The Doomsday Clock depicts how close humanity is to the end of the world – but where did it come from, how do you read it, and what can we learn from it? SJ Beard, an existential risk researcher, explains.
The Doomsday Clock was first introduced to me at school in the mid-1990s by a teacher. She explained to my class that if everything that had happened on our planet had been compressed into a single year, life would have appeared in early March, multicellular organisms in November, dinosaurs in late December – and humans wouldn’t have appeared until 23:30 on New Year’s Eve. Then she contrasted this vast span of history with how brief our futures may be, telling us how a group of scientists in the United States believed we only had a few metaphorical minutes until midnight. It never occurred to me that one day I might be working on the same problem as a researcher at the University of Cambridge’s Centre for the Study of Existential Risk.
It’s a powerful story, and for many years I assumed the Doomsday Clock’s hands represented the amount of time left before the end. However, this is not entirely correct.
For the 75th time, the scientists behind the Doomsday Clock at the Bulletin of Atomic Scientists will publish their annual assessment of how close its hands are to midnight today. Every year, the announcement emphasises the complex web of catastrophic risks that humanity is facing, such as weapons of mass destruction, environmental breakdown, and disruptive technologies. In 2020, the Bulletin’s president, Rachel Bronson, solemnly declared that its hands had moved 100 seconds closer to Armageddon than ever before. To understand what that really means, you must first understand the Clock’s origins, how to read it, and what it tells us about humanity’s existential predicament.
Setting the Clock in motion
Even those closely involved in its development were astounded by the speed and violence with which nuclear technology evolved. In 1939, world-renowned scientists Albert Einstein and Leo Szilard wrote to the US president about a breakthrough in nuclear technology that was so powerful, and could have such tremendous battlefield consequences, that a single nuclear bomb, “carried by boat and exploded in a port, might very well destroy the whole port”. It was an opportunity too big to pass up. This letter resulted in the establishment of the Manhattan Project, a massive scientific, military, and industrial collaboration that produced a bomb much more powerful than the one imagined by Einstein and Szilard, capable of destroying an entire city and its population, just six years later. Nuclear arsenals were only a few years later capable of destroying civilisation as we know it.

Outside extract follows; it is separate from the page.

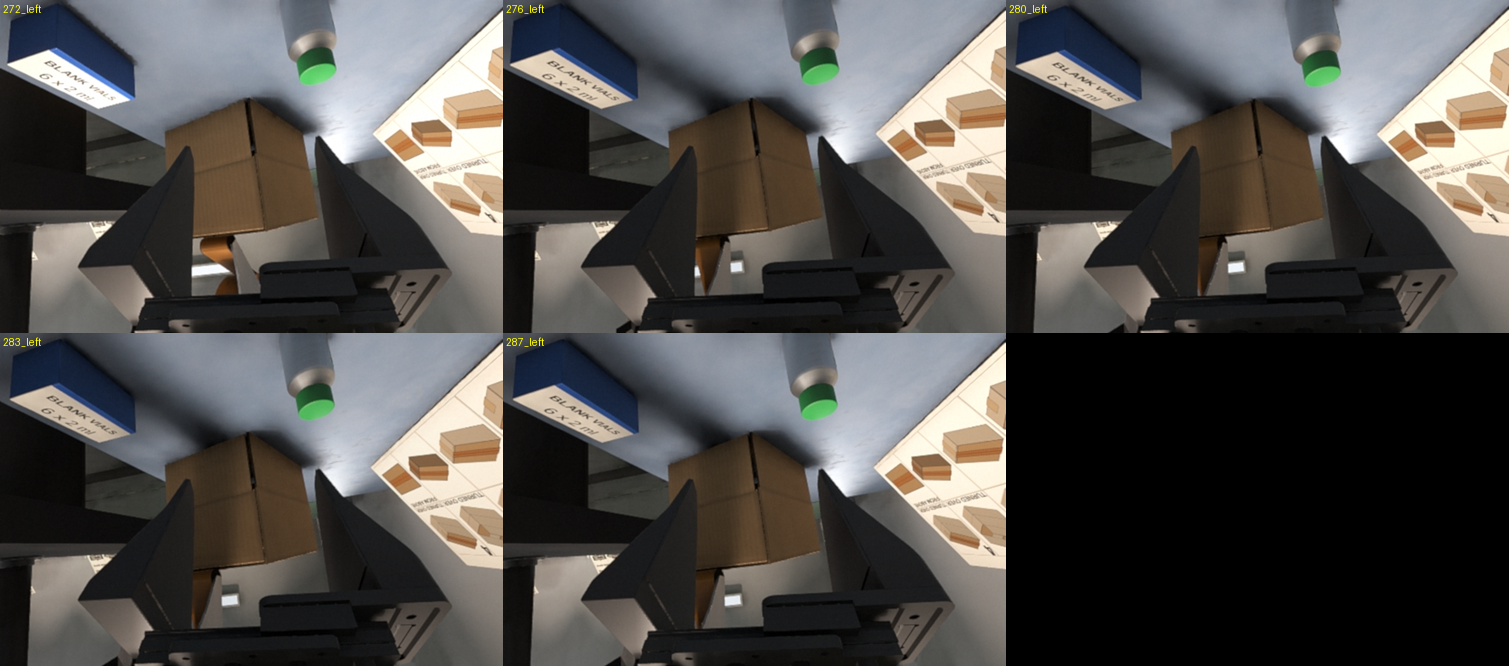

The scientists involved in the first nuclear tests raised the first scientific concern that nuclear weapons had the potential to wipe out humanity. They were worried that their new weapons would ignite the Earth’s atmosphere. These concerns were quickly dismissed and, thankfully, proved to be unfounded.
Despite this, many members of the Manhattan Project remained sceptical of the power of the weapons they helped create. Following the first successful controlled nuclear chain reaction at the University of Chicago in 1942, the Manhattan Project team dispersed, with many scientists moving to Los Alamos and other government laboratories to develop nuclear weapons. Others remained in Chicago to conduct their own research. Many of them were immigrants to the United States who were acutely aware of the interplay of science and politics. They began actively organising in order to safeguard the future of nuclear technology. For example, in June 1945, they aided in the advancement of the Franck Report, which predicted a dangerous and costly nuclear arms race and argued against a surprise nuclear attack on Japan. Of course, decision-makers did not accept its recommendations at the time.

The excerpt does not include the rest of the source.